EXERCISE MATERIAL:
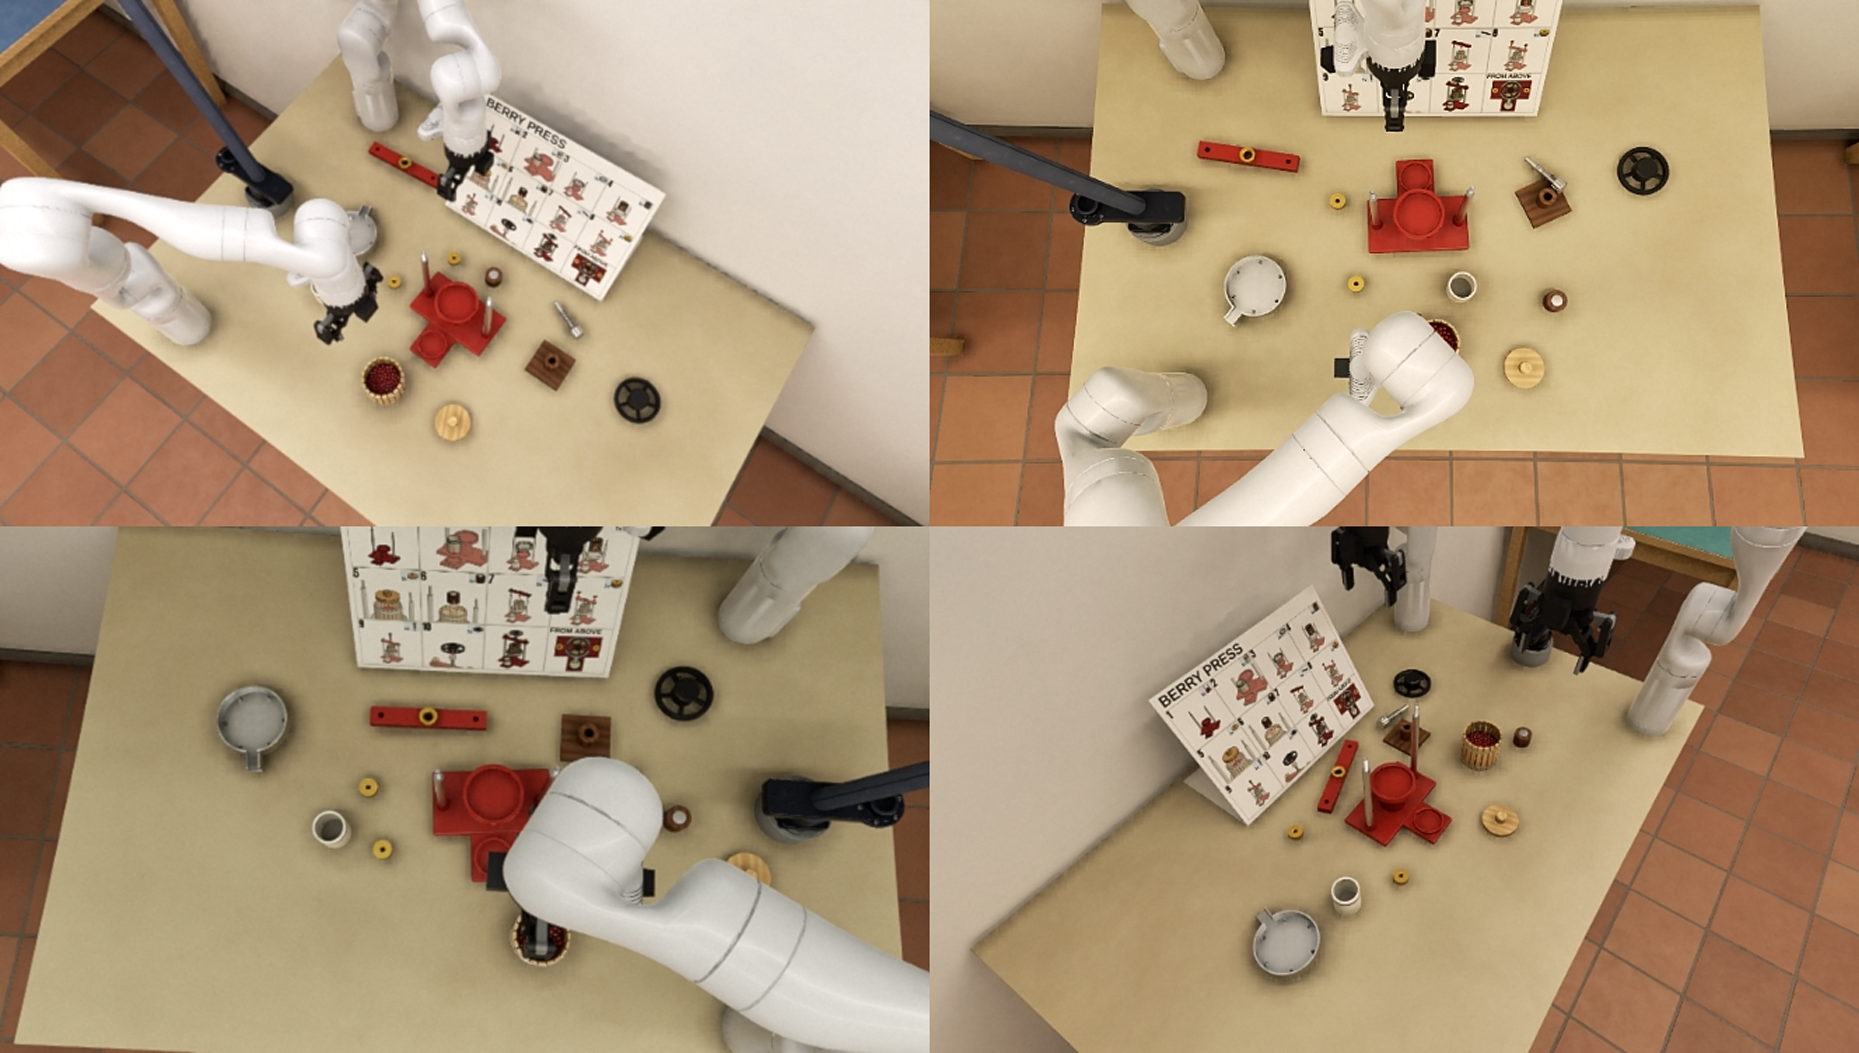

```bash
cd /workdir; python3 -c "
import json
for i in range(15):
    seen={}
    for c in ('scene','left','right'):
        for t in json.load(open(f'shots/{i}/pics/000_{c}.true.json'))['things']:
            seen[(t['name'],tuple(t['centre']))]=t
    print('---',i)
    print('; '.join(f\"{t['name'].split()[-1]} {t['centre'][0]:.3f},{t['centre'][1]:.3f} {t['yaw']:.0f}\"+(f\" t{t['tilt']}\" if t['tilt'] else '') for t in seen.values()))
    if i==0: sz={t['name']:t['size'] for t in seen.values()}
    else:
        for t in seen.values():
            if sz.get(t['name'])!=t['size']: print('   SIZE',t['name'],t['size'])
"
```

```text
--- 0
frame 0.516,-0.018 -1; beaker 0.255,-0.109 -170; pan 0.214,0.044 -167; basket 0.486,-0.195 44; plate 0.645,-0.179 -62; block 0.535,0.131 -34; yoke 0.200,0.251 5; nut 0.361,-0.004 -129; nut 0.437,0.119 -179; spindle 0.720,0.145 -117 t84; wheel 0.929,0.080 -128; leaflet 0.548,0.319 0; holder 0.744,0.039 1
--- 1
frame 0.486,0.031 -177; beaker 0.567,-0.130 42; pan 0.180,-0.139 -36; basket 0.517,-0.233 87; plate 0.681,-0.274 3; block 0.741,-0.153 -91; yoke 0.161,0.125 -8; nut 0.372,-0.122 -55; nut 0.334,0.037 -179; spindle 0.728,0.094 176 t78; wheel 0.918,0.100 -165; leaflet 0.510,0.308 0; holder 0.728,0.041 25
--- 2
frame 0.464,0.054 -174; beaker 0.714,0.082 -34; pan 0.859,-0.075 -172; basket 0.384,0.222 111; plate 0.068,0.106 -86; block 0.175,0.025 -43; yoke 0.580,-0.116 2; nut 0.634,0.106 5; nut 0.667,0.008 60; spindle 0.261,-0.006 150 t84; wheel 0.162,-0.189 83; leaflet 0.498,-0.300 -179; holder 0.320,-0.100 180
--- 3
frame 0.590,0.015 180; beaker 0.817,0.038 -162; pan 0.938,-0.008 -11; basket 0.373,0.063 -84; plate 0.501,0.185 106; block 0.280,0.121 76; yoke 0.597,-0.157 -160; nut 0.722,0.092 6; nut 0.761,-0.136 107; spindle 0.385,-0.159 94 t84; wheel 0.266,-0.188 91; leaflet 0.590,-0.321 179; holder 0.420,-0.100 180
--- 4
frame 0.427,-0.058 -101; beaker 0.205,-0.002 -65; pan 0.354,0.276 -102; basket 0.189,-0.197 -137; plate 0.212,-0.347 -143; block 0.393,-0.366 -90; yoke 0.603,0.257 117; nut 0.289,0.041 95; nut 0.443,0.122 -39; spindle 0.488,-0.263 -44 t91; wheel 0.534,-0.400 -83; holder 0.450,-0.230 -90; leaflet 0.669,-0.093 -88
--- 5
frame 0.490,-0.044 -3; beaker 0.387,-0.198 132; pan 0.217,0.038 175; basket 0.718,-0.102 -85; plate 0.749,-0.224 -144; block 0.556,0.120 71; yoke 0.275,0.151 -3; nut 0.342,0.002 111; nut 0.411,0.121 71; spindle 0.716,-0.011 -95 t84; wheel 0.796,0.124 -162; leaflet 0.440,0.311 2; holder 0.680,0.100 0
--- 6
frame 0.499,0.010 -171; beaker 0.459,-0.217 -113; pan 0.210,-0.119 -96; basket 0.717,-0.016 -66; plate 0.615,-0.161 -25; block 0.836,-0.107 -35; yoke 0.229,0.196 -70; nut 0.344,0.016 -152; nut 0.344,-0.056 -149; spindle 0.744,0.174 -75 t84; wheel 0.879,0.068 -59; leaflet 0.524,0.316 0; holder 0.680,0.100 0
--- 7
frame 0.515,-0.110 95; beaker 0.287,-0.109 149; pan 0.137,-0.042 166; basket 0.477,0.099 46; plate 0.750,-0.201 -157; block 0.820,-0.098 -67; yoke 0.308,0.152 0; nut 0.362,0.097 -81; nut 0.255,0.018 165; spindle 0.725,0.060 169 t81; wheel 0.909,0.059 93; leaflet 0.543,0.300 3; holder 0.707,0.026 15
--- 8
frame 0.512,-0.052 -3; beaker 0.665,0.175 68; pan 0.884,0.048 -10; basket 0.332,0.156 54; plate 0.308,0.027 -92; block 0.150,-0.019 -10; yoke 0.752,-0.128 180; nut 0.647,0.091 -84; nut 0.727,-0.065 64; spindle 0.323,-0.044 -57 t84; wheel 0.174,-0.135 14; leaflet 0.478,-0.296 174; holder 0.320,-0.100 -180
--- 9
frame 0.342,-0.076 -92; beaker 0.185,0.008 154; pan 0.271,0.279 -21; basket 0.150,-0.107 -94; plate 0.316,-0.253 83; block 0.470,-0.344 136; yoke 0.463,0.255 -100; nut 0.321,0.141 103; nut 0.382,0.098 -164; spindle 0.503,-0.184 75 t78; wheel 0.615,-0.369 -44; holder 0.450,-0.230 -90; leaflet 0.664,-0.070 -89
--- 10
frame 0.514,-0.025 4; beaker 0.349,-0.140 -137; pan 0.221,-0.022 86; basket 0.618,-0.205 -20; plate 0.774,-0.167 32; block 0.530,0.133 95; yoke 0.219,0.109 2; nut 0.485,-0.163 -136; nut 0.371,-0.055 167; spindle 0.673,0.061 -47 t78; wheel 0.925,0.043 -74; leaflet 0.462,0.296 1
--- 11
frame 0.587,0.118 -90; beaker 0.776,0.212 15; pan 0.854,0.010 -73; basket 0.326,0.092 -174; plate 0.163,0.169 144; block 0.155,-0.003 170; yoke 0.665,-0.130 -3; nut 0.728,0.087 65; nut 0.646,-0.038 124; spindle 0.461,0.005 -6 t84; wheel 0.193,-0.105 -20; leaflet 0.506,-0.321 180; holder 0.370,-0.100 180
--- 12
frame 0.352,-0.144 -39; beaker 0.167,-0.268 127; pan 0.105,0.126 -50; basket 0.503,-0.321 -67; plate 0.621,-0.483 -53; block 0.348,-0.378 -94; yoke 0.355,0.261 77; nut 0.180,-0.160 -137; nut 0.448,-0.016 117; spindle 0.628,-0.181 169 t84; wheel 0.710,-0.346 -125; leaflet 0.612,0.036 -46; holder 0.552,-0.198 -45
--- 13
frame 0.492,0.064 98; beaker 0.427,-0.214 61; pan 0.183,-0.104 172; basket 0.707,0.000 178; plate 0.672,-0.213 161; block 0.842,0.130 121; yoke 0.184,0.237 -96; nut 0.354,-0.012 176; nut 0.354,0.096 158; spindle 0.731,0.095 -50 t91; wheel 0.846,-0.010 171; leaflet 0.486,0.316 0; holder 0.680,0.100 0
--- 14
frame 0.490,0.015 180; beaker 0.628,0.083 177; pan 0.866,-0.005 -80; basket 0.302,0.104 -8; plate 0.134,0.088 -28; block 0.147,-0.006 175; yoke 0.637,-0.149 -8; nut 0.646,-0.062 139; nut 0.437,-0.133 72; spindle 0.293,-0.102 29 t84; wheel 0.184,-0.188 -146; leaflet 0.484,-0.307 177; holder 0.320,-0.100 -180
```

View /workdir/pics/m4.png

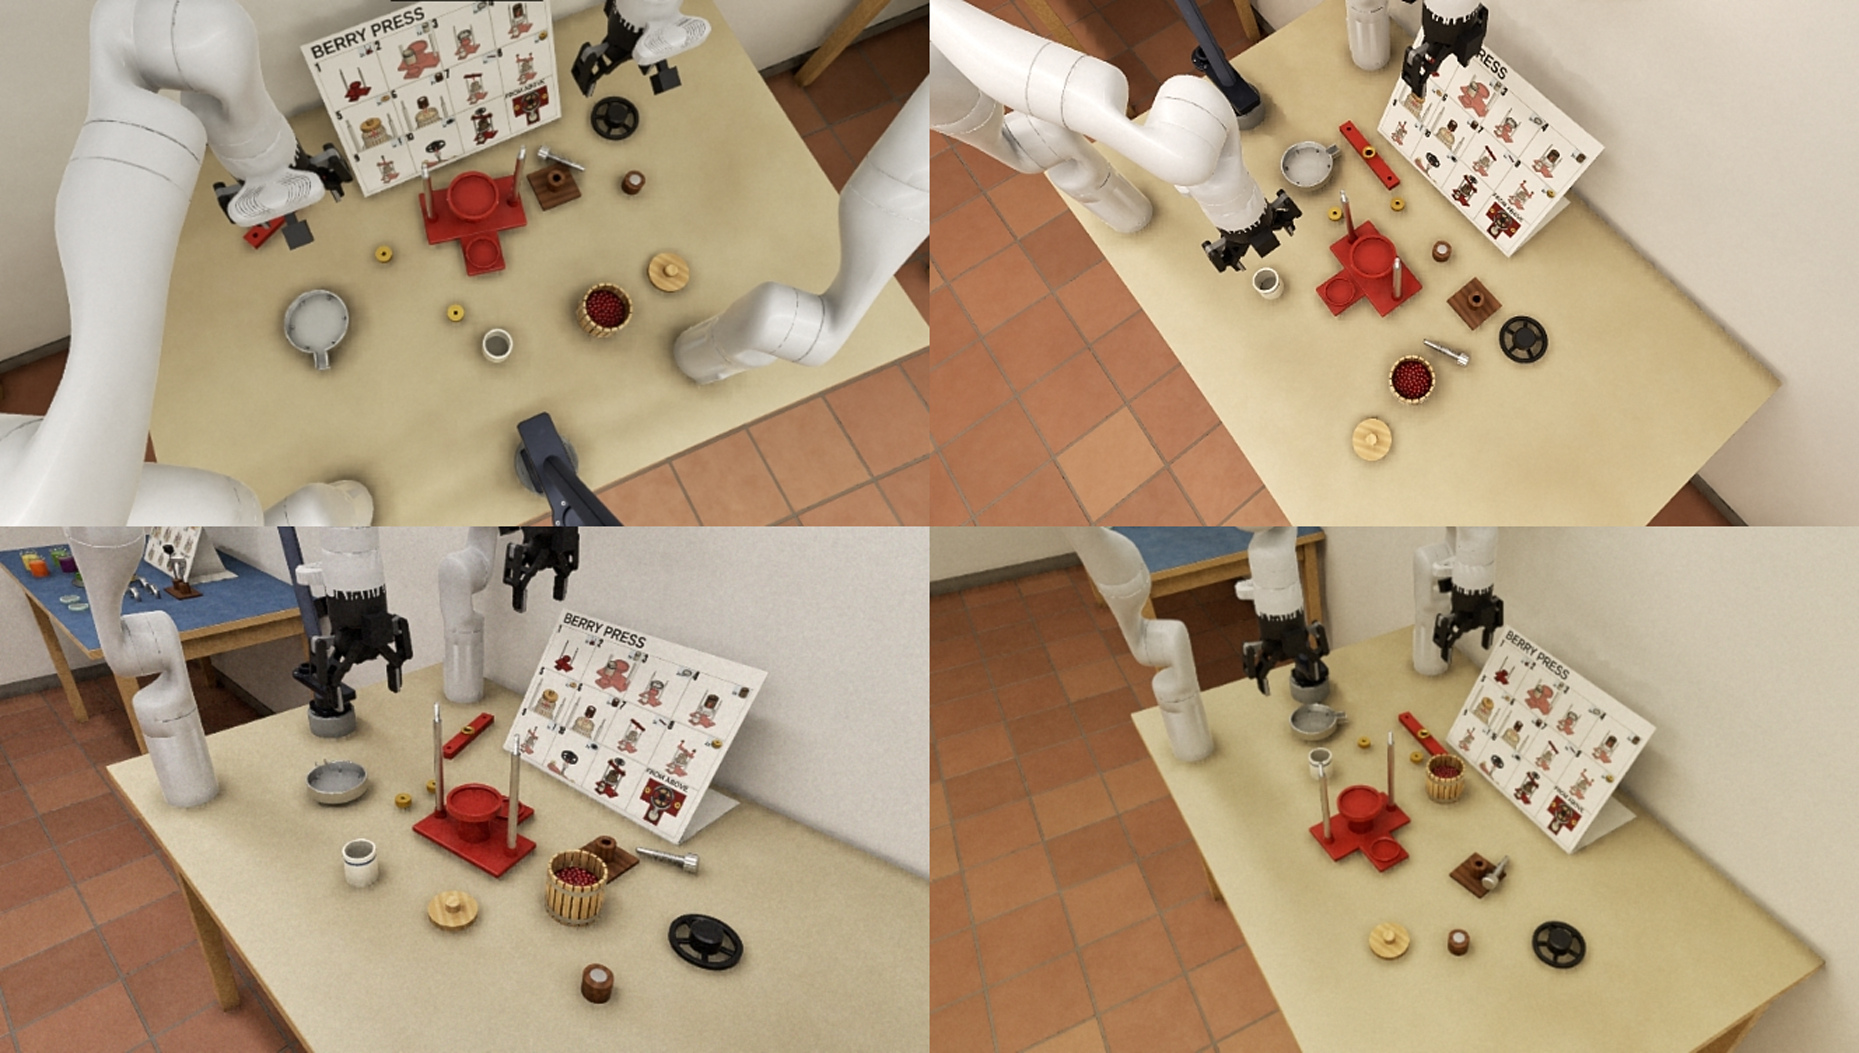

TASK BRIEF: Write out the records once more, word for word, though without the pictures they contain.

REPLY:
```bash
cd /workdir; python3 -c "
import json
for i in range(15):
    seen={}
    for c in ('scene','left','right'):
        for t in json.load(open(f'shots/{i}/pics/000_{c}.true.json'))['things']:
            seen[(t['name'],tuple(t['centre']))]=t
    print('---',i)
    print('; '.join(f\"{t['name'].split()[-1]} {t['centre'][0]:.3f},{t['centre'][1]:.3f} {t['yaw']:.0f}\"+(f\" t{t['tilt']}\" if t['tilt'] else '') for t in seen.values()))
    if i==0: sz={t['name']:t['size'] for t in seen.values()}
    else:
        for t in seen.values():
            if sz.get(t['name'])!=t['size']: print('   SIZE',t['name'],t['size'])
"
```

```text
--- 0
frame 0.516,-0.018 -1; beaker 0.255,-0.109 -170; pan 0.214,0.044 -167; basket 0.486,-0.195 44; plate 0.645,-0.179 -62; block 0.535,0.131 -34; yoke 0.200,0.251 5; nut 0.361,-0.004 -129; nut 0.437,0.119 -179; spindle 0.720,0.145 -117 t84; wheel 0.929,0.080 -128; leaflet 0.548,0.319 0; holder 0.744,0.039 1
--- 1
frame 0.486,0.031 -177; beaker 0.567,-0.130 42; pan 0.180,-0.139 -36; basket 0.517,-0.233 87; plate 0.681,-0.274 3; block 0.741,-0.153 -91; yoke 0.161,0.125 -8; nut 0.372,-0.122 -55; nut 0.334,0.037 -179; spindle 0.728,0.094 176 t78; wheel 0.918,0.100 -165; leaflet 0.510,0.308 0; holder 0.728,0.041 25
--- 2
frame 0.464,0.054 -174; beaker 0.714,0.082 -34; pan 0.859,-0.075 -172; basket 0.384,0.222 111; plate 0.068,0.106 -86; block 0.175,0.025 -43; yoke 0.580,-0.116 2; nut 0.634,0.106 5; nut 0.667,0.008 60; spindle 0.261,-0.006 150 t84; wheel 0.162,-0.189 83; leaflet 0.498,-0.300 -179; holder 0.320,-0.100 180
--- 3
frame 0.590,0.015 180; beaker 0.817,0.038 -162; pan 0.938,-0.008 -11; basket 0.373,0.063 -84; plate 0.501,0.185 106; block 0.280,0.121 76; yoke 0.597,-0.157 -160; nut 0.722,0.092 6; nut 0.761,-0.136 107; spindle 0.385,-0.159 94 t84; wheel 0.266,-0.188 91; leaflet 0.590,-0.321 179; holder 0.420,-0.100 180
--- 4
frame 0.427,-0.058 -101; beaker 0.205,-0.002 -65; pan 0.354,0.276 -102; basket 0.189,-0.197 -137; plate 0.212,-0.347 -143; block 0.393,-0.366 -90; yoke 0.603,0.257 117; nut 0.289,0.041 95; nut 0.443,0.122 -39; spindle 0.488,-0.263 -44 t91; wheel 0.534,-0.400 -83; holder 0.450,-0.230 -90; leaflet 0.669,-0.093 -88
--- 5
frame 0.490,-0.044 -3; beaker 0.387,-0.198 132; pan 0.217,0.038 175; basket 0.718,-0.102 -85; plate 0.749,-0.224 -144; block 0.556,0.120 71; yoke 0.275,0.151 -3; nut 0.342,0.002 111; nut 0.411,0.121 71; spindle 0.716,-0.011 -95 t84; wheel 0.796,0.124 -162; leaflet 0.440,0.311 2; holder 0.680,0.100 0
--- 6
frame 0.499,0.010 -171; beaker 0.459,-0.217 -113; pan 0.210,-0.119 -96; basket 0.717,-0.016 -66; plate 0.615,-0.161 -25; block 0.836,-0.107 -35; yoke 0.229,0.196 -70; nut 0.344,0.016 -152; nut 0.344,-0.056 -149; spindle 0.744,0.174 -75 t84; wheel 0.879,0.068 -59; leaflet 0.524,0.316 0; holder 0.680,0.100 0
--- 7
frame 0.515,-0.110 95; beaker 0.287,-0.109 149; pan 0.137,-0.042 166; basket 0.477,0.099 46; plate 0.750,-0.201 -157; block 0.820,-0.098 -67; yoke 0.308,0.152 0; nut 0.362,0.097 -81; nut 0.255,0.018 165; spindle 0.725,0.060 169 t81; wheel 0.909,0.059 93; leaflet 0.543,0.300 3; holder 0.707,0.026 15
--- 8
frame 0.512,-0.052 -3; beaker 0.665,0.175 68; pan 0.884,0.048 -10; basket 0.332,0.156 54; plate 0.308,0.027 -92; block 0.150,-0.019 -10; yoke 0.752,-0.128 180; nut 0.647,0.091 -84; nut 0.727,-0.065 64; spindle 0.323,-0.044 -57 t84; wheel 0.174,-0.135 14; leaflet 0.478,-0.296 174; holder 0.320,-0.100 -180
--- 9
frame 0.342,-0.076 -92; beaker 0.185,0.008 154; pan 0.271,0.279 -21; basket 0.150,-0.107 -94; plate 0.316,-0.253 83; block 0.470,-0.344 136; yoke 0.463,0.255 -100; nut 0.321,0.141 103; nut 0.382,0.098 -164; spindle 0.503,-0.184 75 t78; wheel 0.615,-0.369 -44; holder 0.450,-0.230 -90; leaflet 0.664,-0.070 -89
--- 10
frame 0.514,-0.025 4; beaker 0.349,-0.140 -137; pan 0.221,-0.022 86; basket 0.618,-0.205 -20; plate 0.774,-0.167 32; block 0.530,0.133 95; yoke 0.219,0.109 2; nut 0.485,-0.163 -136; nut 0.371,-0.055 167; spindle 0.673,0.061 -47 t78; wheel 0.925,0.043 -74; leaflet 0.462,0.296 1
--- 11
frame 0.587,0.118 -90; beaker 0.776,0.212 15; pan 0.854,0.010 -73; basket 0.326,0.092 -174; plate 0.163,0.169 144; block 0.155,-0.003 170; yoke 0.665,-0.130 -3; nut 0.728,0.087 65; nut 0.646,-0.038 124; spindle 0.461,0.005 -6 t84; wheel 0.193,-0.105 -20; leaflet 0.506,-0.321 180; holder 0.370,-0.100 180
--- 12
frame 0.352,-0.144 -39; beaker 0.167,-0.268 127; pan 0.105,0.126 -50; basket 0.503,-0.321 -67; plate 0.621,-0.483 -53; block 0.348,-0.378 -94; yoke 0.355,0.261 77; nut 0.180,-0.160 -137; nut 0.448,-0.016 117; spindle 0.628,-0.181 169 t84; wheel 0.710,-0.346 -125; leaflet 0.612,0.036 -46; holder 0.552,-0.198 -45
--- 13
frame 0.492,0.064 98; beaker 0.427,-0.214 61; pan 0.183,-0.104 172; basket 0.707,0.000 178; plate 0.672,-0.213 161; block 0.842,0.130 121; yoke 0.184,0.237 -96; nut 0.354,-0.012 176; nut 0.354,0.096 158; spindle 0.731,0.095 -50 t91; wheel 0.846,-0.010 171; leaflet 0.486,0.316 0; holder 0.680,0.100 0
--- 14
frame 0.490,0.015 180; beaker 0.628,0.083 177; pan 0.866,-0.005 -80; basket 0.302,0.104 -8; plate 0.134,0.088 -28; block 0.147,-0.006 175; yoke 0.637,-0.149 -8; nut 0.646,-0.062 139; nut 0.437,-0.133 72; spindle 0.293,-0.102 29 t84; wheel 0.184,-0.188 -146; leaflet 0.484,-0.307 177; holder 0.320,-0.100 -180
```

View /workdir/pics/m4.png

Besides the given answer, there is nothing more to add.